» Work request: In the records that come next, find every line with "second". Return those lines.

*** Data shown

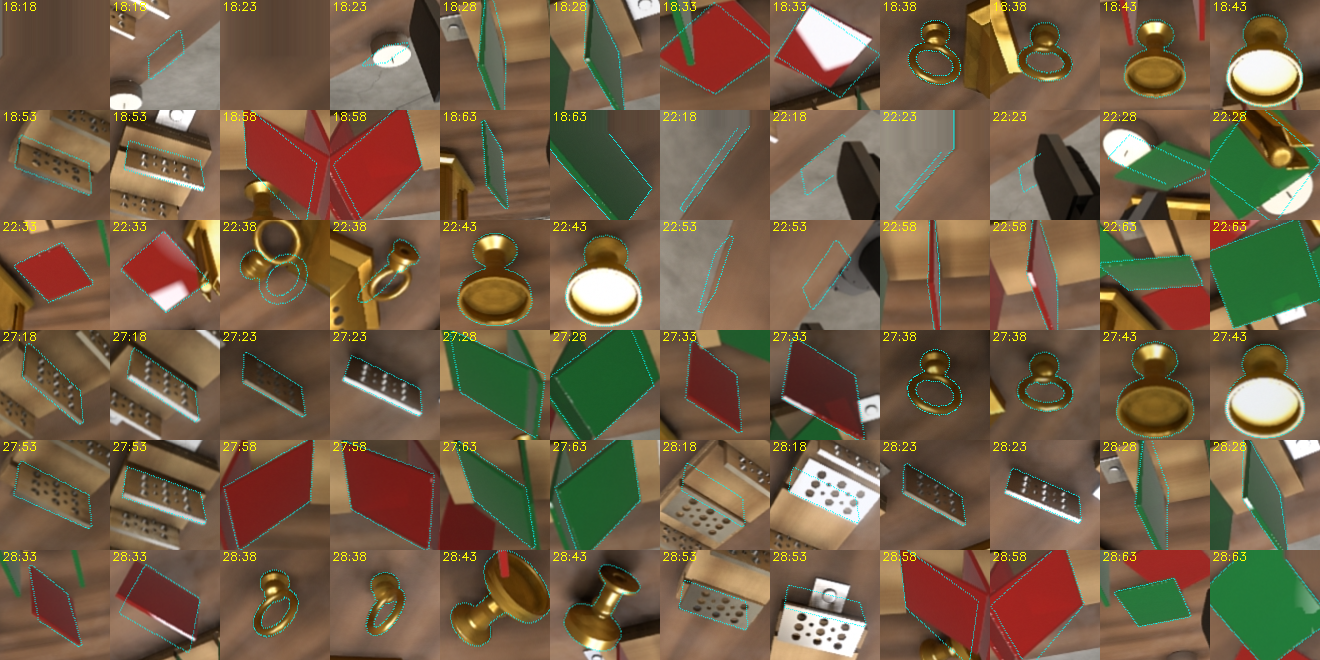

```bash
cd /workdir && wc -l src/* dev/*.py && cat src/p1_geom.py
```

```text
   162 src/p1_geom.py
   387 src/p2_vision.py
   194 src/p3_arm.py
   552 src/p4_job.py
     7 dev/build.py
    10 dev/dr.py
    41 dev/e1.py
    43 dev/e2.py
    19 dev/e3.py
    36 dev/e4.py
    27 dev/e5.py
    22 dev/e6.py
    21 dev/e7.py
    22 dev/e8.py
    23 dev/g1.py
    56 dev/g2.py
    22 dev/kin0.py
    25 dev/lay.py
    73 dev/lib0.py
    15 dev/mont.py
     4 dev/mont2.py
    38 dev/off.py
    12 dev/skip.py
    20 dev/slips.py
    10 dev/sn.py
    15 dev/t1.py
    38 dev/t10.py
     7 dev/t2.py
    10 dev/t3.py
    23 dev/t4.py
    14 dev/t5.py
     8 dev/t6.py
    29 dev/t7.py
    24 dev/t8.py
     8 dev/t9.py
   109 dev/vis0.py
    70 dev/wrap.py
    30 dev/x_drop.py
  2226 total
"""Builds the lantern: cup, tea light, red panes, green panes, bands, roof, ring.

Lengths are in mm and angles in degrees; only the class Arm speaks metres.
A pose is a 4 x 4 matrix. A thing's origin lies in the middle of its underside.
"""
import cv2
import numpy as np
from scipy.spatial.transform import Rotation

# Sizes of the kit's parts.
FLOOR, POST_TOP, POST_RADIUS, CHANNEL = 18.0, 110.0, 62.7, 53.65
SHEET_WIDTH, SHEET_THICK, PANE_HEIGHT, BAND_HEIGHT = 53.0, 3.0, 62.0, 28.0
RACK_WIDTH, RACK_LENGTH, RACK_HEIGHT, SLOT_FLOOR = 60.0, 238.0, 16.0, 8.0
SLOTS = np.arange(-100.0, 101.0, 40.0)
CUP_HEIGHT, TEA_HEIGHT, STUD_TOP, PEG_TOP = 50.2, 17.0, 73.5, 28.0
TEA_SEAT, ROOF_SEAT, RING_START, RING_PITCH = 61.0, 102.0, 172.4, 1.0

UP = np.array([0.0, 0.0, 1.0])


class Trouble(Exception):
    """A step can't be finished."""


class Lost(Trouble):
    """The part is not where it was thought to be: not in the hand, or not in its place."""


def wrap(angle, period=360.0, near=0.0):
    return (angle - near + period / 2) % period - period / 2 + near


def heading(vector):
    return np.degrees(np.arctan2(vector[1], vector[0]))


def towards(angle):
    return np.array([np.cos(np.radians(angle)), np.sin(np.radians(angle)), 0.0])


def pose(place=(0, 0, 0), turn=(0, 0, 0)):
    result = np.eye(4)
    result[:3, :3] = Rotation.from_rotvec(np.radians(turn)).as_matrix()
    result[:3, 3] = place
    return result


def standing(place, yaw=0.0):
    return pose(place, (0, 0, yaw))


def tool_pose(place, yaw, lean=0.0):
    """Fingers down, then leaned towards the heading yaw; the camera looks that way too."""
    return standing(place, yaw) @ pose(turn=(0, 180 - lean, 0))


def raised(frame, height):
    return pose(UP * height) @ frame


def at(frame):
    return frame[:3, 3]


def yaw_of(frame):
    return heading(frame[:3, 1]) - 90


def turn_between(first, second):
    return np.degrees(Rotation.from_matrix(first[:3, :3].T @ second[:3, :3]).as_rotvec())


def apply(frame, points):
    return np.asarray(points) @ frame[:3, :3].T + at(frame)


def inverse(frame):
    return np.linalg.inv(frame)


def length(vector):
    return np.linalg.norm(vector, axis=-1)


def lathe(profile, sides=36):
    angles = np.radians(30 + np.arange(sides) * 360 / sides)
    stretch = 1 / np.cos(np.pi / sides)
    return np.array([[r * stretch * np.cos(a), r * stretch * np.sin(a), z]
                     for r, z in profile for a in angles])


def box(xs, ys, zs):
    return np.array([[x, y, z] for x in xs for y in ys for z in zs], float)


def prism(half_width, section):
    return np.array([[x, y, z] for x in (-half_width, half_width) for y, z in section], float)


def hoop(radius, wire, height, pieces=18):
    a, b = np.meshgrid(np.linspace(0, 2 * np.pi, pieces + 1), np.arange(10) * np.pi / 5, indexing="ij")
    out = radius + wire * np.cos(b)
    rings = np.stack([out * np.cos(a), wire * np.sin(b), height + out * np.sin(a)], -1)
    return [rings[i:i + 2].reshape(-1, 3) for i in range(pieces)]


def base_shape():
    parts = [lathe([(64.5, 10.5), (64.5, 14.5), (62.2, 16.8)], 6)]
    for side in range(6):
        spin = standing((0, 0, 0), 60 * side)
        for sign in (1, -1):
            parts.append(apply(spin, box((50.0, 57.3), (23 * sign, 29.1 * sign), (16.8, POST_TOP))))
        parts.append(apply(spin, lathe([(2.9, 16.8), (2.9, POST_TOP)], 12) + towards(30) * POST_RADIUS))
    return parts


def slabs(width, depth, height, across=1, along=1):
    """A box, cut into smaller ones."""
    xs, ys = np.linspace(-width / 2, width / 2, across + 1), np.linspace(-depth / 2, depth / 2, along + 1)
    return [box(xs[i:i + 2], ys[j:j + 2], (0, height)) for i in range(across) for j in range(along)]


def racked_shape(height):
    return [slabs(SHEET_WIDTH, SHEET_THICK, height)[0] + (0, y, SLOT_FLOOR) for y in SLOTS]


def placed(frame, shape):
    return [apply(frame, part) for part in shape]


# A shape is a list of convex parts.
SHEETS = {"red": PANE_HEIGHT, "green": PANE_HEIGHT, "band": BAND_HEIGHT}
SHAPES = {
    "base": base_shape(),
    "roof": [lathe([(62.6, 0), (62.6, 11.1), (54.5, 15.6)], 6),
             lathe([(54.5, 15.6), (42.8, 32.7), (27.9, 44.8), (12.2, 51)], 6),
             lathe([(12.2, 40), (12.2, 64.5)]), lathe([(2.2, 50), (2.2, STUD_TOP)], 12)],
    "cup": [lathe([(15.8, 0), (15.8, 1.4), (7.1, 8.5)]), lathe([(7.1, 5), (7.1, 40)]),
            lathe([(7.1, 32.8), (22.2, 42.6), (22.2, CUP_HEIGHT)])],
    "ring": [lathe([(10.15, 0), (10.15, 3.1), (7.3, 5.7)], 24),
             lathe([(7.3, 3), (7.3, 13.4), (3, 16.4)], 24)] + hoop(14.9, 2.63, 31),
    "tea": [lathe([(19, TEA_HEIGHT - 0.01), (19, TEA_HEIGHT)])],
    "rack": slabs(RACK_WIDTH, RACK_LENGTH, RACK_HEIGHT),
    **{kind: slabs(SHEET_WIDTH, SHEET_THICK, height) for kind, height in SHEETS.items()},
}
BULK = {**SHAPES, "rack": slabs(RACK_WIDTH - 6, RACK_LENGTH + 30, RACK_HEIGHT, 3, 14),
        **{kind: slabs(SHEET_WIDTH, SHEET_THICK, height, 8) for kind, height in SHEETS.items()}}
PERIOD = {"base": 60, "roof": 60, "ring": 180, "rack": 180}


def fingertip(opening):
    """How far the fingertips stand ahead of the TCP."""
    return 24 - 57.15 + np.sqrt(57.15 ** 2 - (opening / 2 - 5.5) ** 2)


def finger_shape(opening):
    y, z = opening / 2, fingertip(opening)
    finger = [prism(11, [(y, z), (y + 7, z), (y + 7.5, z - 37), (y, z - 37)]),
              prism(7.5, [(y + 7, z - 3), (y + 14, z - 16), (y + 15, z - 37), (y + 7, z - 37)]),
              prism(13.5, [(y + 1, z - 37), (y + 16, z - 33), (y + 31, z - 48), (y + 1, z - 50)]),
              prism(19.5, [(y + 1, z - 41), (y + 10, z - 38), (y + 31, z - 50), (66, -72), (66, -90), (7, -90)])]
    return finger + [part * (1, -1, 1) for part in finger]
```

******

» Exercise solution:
def turn_between(first, second):
    return np.degrees(Rotation.from_matrix(first[:3, :3].T @ second[:3, :3]).as_rotvec())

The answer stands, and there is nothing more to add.